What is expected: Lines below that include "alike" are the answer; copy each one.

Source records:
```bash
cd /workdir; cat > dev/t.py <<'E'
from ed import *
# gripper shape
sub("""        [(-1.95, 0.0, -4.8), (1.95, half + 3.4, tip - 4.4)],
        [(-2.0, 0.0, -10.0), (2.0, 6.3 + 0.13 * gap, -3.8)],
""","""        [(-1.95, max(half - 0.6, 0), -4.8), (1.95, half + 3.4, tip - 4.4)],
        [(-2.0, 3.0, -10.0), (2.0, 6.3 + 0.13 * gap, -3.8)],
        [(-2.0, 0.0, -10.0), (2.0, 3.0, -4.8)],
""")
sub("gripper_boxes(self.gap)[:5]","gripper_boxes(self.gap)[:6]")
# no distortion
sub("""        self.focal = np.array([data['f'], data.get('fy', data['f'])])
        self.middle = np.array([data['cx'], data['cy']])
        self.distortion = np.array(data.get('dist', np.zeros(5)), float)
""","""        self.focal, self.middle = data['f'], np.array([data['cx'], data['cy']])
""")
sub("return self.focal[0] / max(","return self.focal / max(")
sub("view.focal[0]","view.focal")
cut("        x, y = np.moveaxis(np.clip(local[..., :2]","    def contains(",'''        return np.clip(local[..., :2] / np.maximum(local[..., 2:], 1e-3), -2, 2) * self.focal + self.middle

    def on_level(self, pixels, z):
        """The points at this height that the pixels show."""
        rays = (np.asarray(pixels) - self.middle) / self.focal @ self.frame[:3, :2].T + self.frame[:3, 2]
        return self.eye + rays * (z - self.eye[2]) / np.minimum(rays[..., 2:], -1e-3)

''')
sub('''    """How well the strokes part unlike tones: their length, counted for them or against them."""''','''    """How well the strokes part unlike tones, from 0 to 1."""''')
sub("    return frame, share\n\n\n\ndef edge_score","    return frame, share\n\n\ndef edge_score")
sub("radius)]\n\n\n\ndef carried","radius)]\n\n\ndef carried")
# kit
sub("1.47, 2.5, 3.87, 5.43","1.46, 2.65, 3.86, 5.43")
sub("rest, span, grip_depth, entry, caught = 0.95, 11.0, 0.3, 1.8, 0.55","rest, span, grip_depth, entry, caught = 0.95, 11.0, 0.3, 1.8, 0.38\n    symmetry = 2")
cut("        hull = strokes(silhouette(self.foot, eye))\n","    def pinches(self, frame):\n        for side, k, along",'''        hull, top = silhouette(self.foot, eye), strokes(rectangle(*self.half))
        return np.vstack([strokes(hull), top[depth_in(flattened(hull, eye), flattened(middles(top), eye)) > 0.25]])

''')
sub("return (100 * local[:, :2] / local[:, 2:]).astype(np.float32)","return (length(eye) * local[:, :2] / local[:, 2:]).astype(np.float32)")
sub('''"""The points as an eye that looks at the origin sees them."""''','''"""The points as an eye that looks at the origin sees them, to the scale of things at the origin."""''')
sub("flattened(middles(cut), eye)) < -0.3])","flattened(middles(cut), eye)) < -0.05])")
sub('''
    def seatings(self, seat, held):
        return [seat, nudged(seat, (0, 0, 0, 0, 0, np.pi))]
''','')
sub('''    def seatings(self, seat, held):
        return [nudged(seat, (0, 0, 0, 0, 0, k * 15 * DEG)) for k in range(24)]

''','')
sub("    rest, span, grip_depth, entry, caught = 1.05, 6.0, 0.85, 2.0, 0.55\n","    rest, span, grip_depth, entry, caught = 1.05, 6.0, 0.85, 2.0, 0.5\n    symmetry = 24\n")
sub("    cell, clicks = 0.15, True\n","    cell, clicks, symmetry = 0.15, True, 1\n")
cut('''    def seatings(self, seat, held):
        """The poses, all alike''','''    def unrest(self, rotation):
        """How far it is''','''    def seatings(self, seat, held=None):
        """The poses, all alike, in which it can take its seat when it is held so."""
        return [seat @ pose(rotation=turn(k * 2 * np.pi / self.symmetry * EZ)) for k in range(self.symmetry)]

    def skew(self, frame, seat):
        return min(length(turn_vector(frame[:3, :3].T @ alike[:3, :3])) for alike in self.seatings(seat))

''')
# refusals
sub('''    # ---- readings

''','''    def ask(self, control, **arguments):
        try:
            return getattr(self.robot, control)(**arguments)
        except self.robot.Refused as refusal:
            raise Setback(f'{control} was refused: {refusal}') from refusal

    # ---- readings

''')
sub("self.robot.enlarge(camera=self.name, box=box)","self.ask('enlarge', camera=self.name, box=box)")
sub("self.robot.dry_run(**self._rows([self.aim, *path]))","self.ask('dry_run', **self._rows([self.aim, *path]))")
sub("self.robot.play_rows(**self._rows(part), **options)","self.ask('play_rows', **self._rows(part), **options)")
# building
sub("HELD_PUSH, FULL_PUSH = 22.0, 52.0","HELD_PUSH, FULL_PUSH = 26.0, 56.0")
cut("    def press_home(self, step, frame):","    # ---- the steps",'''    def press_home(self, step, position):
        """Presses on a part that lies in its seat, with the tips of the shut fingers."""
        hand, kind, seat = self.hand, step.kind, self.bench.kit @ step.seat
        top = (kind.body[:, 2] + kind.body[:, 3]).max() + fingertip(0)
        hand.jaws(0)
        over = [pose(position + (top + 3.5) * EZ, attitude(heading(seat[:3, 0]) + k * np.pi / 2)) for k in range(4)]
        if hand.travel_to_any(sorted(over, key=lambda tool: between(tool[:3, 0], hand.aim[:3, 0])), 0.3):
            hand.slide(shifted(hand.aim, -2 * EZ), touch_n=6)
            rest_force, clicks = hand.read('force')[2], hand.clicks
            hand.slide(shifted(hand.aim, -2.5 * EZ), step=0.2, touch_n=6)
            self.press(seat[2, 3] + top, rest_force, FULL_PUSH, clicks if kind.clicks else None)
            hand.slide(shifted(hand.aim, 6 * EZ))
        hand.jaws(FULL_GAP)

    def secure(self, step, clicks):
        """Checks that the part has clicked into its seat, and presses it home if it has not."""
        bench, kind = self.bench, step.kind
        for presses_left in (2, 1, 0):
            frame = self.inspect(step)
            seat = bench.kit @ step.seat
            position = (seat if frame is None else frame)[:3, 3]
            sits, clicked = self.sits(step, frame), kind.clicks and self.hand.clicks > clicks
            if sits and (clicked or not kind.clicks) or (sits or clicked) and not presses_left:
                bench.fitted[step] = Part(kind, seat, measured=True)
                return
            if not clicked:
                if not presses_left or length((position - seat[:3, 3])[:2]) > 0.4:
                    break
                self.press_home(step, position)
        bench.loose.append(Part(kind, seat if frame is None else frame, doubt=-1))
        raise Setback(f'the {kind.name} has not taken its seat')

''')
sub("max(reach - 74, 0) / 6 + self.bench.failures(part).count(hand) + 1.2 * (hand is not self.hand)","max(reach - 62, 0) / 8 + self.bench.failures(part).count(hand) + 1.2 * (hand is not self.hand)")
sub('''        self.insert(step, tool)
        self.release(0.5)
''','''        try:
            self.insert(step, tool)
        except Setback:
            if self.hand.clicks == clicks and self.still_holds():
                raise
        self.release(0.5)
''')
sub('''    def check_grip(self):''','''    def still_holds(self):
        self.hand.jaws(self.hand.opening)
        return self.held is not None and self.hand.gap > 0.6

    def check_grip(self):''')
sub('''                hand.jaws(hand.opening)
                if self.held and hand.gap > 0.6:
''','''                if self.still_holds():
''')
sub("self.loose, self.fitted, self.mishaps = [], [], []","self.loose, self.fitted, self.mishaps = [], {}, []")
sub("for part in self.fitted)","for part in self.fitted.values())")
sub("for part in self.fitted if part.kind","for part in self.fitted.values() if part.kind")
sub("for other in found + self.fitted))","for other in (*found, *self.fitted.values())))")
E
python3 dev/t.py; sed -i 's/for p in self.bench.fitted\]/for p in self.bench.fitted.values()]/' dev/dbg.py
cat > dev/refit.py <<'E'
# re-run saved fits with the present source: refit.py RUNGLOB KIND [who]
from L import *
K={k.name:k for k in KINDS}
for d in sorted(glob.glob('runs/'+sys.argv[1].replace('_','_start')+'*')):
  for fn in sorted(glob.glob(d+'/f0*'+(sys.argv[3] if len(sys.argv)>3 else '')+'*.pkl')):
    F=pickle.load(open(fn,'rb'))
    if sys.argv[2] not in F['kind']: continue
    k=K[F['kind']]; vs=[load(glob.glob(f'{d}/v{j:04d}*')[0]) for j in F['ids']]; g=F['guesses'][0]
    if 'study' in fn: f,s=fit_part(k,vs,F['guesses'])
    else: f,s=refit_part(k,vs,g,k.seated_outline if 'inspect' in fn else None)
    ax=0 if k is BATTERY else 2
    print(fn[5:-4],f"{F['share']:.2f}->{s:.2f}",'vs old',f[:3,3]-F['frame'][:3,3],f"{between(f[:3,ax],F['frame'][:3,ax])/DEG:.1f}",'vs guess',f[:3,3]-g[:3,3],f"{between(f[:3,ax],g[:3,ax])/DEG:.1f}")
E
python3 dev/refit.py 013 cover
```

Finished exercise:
        """The poses, all alike''','''    def unrest(self, rotation):
        """The poses, all alike, in which it can take its seat when it is held so."""
        return min(length(turn_vector(frame[:3, :3].T @ alike[:3, :3])) for alike in self.seatings(seat))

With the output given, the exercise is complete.